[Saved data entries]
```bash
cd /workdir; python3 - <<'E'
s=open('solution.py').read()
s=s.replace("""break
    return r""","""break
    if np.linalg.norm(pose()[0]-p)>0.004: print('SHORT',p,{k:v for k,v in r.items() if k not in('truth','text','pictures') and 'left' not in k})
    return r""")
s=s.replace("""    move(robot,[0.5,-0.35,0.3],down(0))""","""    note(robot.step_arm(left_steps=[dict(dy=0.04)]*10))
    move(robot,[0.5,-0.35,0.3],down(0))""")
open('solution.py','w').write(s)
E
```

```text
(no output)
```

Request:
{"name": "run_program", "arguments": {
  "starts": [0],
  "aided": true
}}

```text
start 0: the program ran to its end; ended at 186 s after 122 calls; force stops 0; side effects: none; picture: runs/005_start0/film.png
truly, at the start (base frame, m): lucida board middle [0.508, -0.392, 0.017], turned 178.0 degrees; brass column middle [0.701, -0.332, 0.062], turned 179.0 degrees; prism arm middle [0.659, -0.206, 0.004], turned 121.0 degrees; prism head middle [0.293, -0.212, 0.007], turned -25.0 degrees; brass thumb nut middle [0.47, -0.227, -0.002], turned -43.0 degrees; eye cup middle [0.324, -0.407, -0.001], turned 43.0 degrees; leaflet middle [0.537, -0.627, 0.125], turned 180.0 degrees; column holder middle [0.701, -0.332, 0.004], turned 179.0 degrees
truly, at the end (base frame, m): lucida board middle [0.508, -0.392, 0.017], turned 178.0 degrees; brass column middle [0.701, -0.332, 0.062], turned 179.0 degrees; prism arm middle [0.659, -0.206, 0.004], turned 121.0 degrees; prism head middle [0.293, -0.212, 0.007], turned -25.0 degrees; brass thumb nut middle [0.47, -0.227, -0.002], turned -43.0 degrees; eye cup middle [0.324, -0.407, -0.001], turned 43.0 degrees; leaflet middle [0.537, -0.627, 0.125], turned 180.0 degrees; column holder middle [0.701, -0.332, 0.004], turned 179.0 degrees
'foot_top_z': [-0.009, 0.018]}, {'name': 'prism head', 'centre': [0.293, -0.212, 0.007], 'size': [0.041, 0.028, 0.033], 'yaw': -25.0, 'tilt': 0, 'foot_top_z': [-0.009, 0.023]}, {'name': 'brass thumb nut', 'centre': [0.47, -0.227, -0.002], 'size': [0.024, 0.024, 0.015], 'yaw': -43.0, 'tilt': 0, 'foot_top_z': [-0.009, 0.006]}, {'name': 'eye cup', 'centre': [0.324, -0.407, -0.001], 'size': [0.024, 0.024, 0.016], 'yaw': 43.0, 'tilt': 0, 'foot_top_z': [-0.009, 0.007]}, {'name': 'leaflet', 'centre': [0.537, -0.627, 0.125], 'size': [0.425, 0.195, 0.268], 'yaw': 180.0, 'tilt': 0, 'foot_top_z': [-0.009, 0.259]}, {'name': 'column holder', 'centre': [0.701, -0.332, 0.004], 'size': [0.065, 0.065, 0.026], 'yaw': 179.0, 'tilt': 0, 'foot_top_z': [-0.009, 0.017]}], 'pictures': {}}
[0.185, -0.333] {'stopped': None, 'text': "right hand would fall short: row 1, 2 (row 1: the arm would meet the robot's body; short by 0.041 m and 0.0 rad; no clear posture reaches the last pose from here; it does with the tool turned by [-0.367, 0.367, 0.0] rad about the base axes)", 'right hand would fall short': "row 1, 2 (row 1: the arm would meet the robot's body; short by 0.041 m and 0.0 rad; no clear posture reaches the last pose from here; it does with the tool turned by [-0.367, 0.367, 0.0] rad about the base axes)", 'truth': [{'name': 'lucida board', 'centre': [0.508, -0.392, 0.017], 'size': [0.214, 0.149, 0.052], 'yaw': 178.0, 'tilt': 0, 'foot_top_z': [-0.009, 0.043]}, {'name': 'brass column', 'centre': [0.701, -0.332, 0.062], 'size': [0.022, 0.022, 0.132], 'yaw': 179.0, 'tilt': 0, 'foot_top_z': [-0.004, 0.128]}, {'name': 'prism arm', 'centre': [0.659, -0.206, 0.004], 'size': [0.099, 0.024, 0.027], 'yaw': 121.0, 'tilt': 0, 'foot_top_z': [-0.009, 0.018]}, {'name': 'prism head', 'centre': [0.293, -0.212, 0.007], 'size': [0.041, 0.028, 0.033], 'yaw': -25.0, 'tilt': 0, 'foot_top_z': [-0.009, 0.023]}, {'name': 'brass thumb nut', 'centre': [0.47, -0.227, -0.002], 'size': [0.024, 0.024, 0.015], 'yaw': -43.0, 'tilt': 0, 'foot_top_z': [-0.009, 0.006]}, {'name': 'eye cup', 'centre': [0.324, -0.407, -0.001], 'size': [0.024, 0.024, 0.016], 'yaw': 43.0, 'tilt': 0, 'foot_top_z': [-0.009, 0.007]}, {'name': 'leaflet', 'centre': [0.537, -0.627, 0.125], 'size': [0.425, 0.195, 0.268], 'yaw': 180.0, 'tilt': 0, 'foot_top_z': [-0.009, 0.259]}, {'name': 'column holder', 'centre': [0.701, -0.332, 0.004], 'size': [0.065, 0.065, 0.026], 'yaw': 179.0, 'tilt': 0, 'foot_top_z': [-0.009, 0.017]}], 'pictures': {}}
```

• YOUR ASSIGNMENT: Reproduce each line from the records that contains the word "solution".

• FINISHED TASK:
s=open('solution.py').read()
open('solution.py','w').write(s)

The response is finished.